Gejala lain yang tidak biasa

Para peneliti mengatakan bahwa selain tanda-tanda yang disebutkan di atas, gejala lain yang harus diwaspadai untuk kemungkinan tanda-tanda infeksi adalah ruam kulit dan pembengkakan, yang kemudian disebut sebagai 'jari kaki COVID' yang terkenal. Jika seorang anak mengalami ruam atau kemerahan yang tidak biasa pada kulit, yang bukan merupakan gejala flu biasa, itu mungkin gejala COVID-19.

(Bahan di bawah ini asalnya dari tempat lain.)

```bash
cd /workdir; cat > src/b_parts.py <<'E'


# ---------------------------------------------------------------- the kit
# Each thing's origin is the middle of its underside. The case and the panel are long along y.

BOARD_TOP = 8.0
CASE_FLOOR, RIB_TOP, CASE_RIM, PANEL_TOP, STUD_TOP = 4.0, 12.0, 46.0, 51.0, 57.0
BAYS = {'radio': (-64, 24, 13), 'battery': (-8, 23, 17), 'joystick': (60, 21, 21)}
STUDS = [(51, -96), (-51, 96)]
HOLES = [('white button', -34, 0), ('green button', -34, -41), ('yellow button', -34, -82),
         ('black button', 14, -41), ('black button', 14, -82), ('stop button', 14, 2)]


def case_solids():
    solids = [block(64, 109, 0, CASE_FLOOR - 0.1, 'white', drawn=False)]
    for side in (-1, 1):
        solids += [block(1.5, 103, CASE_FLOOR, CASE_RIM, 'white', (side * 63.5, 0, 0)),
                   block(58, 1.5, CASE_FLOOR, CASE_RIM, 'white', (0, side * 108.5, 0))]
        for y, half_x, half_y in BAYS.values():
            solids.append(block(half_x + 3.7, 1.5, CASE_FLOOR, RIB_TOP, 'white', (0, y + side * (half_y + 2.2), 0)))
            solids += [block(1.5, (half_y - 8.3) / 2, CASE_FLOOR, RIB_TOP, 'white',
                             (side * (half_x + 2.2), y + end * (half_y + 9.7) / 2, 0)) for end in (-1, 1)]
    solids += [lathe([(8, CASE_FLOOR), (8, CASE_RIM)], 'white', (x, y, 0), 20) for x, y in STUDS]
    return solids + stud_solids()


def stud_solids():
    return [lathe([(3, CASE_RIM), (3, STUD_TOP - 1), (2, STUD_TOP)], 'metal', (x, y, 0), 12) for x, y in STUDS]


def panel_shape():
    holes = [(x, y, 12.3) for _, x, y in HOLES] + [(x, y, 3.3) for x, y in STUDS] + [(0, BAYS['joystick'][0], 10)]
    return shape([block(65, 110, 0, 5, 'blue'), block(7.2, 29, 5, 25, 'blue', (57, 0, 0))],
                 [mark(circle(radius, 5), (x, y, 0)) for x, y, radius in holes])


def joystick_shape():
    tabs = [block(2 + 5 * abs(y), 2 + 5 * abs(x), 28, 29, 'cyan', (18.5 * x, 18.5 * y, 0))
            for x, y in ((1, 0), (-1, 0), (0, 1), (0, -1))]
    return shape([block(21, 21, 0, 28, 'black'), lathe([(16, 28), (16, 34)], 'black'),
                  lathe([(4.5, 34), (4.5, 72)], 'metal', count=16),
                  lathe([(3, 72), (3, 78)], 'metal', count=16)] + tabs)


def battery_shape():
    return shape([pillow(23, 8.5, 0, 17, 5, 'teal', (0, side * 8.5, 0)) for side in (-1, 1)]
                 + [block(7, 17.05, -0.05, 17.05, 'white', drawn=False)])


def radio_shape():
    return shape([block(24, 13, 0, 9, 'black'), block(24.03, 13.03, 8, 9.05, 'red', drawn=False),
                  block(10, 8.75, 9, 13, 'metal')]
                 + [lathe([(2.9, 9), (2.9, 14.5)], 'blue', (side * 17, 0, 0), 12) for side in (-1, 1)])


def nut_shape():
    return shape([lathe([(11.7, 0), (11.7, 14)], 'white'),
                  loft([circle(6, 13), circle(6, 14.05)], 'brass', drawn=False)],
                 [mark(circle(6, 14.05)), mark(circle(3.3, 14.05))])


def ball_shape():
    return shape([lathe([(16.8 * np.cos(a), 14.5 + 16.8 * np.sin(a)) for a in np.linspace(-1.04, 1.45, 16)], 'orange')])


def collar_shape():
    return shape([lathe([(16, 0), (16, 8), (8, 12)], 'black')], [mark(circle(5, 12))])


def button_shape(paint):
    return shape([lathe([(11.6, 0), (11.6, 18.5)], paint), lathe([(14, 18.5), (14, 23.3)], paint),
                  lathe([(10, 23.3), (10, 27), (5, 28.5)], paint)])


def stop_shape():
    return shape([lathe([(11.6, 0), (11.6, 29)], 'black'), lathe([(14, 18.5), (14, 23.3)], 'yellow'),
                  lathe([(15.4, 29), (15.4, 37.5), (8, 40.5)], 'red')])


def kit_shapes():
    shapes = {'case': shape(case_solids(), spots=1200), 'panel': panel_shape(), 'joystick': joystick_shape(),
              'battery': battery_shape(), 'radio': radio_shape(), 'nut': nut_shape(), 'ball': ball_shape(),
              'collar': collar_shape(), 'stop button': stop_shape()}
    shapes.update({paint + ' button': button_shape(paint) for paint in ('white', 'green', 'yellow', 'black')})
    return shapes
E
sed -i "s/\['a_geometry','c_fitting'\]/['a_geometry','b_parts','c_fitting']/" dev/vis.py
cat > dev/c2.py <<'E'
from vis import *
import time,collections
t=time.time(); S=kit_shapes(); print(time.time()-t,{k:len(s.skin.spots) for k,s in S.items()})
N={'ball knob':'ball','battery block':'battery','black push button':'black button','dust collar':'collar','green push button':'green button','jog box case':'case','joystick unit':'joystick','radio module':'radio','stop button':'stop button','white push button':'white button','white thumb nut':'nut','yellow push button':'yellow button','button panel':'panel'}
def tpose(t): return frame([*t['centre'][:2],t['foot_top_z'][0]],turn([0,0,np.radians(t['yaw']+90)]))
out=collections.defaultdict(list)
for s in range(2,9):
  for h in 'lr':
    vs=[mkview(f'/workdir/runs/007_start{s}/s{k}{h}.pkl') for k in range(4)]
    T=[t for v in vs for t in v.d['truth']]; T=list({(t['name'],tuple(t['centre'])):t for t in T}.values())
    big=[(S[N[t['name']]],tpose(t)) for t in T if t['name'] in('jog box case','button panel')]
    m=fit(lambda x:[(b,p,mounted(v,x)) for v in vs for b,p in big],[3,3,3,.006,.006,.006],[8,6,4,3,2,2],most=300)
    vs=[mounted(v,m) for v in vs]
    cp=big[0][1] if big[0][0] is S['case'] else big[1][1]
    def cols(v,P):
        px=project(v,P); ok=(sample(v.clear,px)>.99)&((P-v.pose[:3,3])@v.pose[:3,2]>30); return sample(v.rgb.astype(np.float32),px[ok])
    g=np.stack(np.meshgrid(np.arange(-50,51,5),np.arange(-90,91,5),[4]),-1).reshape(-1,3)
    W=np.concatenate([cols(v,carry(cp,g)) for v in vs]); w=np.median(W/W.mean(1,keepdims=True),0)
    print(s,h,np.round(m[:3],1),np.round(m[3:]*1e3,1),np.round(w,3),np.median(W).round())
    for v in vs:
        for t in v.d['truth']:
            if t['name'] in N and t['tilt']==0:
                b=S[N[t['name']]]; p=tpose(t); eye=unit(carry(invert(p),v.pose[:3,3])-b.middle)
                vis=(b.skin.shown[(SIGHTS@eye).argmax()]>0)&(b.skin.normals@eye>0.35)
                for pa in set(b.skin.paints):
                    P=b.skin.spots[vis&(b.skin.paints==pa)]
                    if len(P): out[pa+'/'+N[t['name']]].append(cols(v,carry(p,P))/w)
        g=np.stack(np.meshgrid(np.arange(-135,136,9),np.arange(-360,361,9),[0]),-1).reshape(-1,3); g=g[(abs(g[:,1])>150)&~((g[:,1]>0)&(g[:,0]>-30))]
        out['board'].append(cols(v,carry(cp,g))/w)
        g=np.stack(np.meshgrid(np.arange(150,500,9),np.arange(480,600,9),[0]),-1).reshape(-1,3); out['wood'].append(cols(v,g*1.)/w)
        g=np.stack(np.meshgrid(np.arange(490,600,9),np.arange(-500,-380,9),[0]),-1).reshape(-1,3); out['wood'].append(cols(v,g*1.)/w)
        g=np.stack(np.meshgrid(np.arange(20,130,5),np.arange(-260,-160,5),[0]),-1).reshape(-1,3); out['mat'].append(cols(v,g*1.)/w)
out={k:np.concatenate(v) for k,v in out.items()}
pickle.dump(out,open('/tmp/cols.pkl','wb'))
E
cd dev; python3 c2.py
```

Baca juga: Diklaim Efektif, Vaksin COVID-19 Pfizer Timbulkan Efek Samping

Tindakan yang harus dilakukan orang tua jika seorang anak menunjukkan tanda-tanda virus corona

Sama seperti orang dewasa, perhatian medis paling awal dapat mencegah komplikasi di kemudian hari. Meskipun anak-anak menderita bentuk infeksi yang lebih ringan dalam banyak kasus, bantuan dokter dapat membantu mengatasi tanda-tanda masalah. Obat, menghirup uap, latihan pernapasan dapat membantu anak-anak pulih lebih cepat.

Jika seorang anak menunjukkan satu atau lebih gejala dan telah melakukan kontak dengan seseorang yang dinyatakan positif terkena virus, tes COVID-19 harus segera dilakukan. Selanjutnya, perlu melakukan tindakan karantina dan isolasi.